Sadly, there is nothing unique about Professor Dawkins lack of moral courage. Those that question the historical basis for the existence of the State of Israel never question the legality of any other state created in the twentieth century. Communists and Socialists fail to acknowledge Israel’s right to exercise a Law of Return even though they are silent on the other twenty six countries that practice the same law.  They are silent about the racism inherent within the greater Arab colonial project and shy away from referring to the ethnic cleansing that has always been committed in the name of the Islam.

Israel, it seems, is truly isolated, even without a boycott.  With calls to open up the Western world’s borders to Syrian refugees the one issue of which I am truly concerned, is Arab-Muslim intolerance and disrespect. We have enough of it here already and it existed before the Arab-Muslim migration to the West.

Am I being unfair to Syria’s refugees?  Britain has been remarkably tolerant of racism and religious bigotry when it was the Jews that were targeted.  I cannot trust that my government will look after me.  Radical Muslim cleric Abu Qatada was first arrested in the UK over alleged terror connections in 2001 and he successfully fought deportation from 2005 until 2013. During that time how many minds did this vile creature pollute?

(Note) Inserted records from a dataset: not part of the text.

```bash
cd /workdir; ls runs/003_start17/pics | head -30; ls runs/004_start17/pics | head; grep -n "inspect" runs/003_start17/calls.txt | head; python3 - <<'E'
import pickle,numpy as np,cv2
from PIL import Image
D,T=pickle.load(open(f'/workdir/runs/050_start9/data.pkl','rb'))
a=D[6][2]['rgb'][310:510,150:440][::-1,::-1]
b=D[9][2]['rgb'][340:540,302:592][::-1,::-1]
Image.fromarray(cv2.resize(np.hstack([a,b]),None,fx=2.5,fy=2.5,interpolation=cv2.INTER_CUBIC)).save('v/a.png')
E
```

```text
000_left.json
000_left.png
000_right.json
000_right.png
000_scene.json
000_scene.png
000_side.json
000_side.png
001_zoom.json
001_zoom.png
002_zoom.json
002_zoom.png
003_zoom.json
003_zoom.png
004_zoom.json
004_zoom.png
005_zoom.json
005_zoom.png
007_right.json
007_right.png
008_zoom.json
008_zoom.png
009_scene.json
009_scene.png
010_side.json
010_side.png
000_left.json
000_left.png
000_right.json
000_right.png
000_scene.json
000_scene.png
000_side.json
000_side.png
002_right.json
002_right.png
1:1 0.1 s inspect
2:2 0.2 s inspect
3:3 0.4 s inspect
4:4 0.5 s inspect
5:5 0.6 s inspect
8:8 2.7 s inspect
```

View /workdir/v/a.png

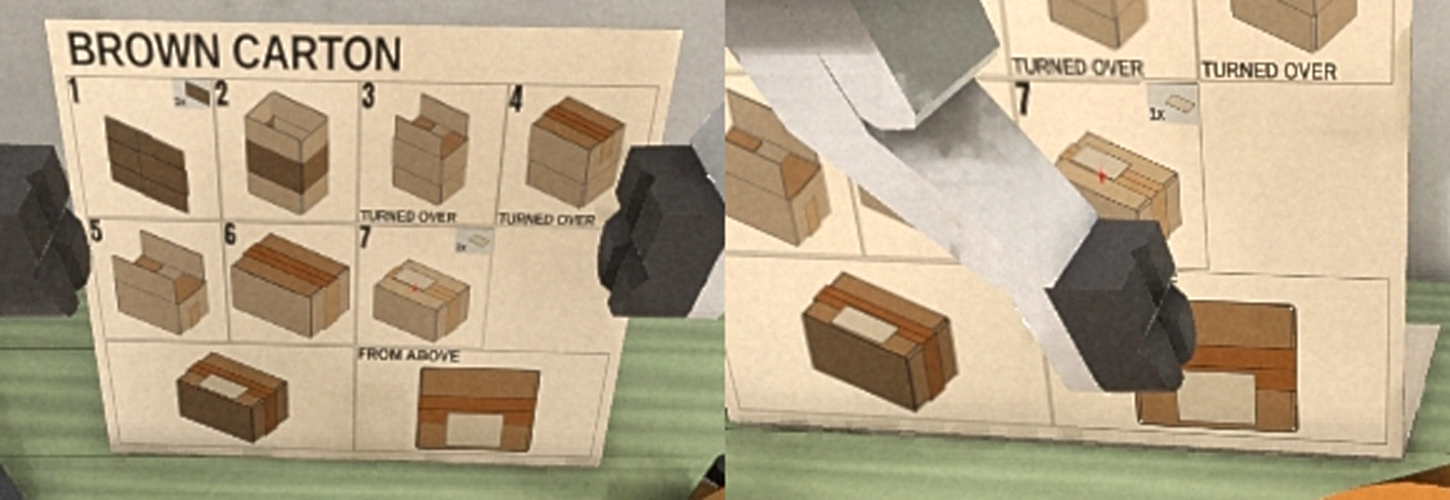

Britain happily excludes those people who might offend Muslims and in recent times has excluded a Dutch member of parliament and two prominent American critics. But Islam’s hatred of “the other” i.e. anyone not blessed with the same beliefs they share, is theological and therefore not subject to change through reasoned debate or palliative legislation.

Europe has no problem recognizing the threat from the right but has been overwhelmingly silent on the horrors committed by the Left and by the terrors perpetrated in the name of Allah. The Left will often react with violence to any attempt at discussing the crimes committed outside of Western Europe, unless, that is, they are the alleged crimes of Israel or the USA. A sinister aspect of this conspiracy is that in order to demonise it, Israel is considered to be a ‘white’ nation.  This makes it much less complicated for the hypocrite to damn.

Compassion without fidelity to the law of the land, and passion without respect leads to nihilism.  Are we that far off from the experience of France – a country which has not even seriously attempted to crush the malevolent pride of those who celebrate the evil child murderer Mohamed Merah?

Expediency is our enemy. Our borders should be closed for the simple reason that the nation and the continent do not need to import more hate.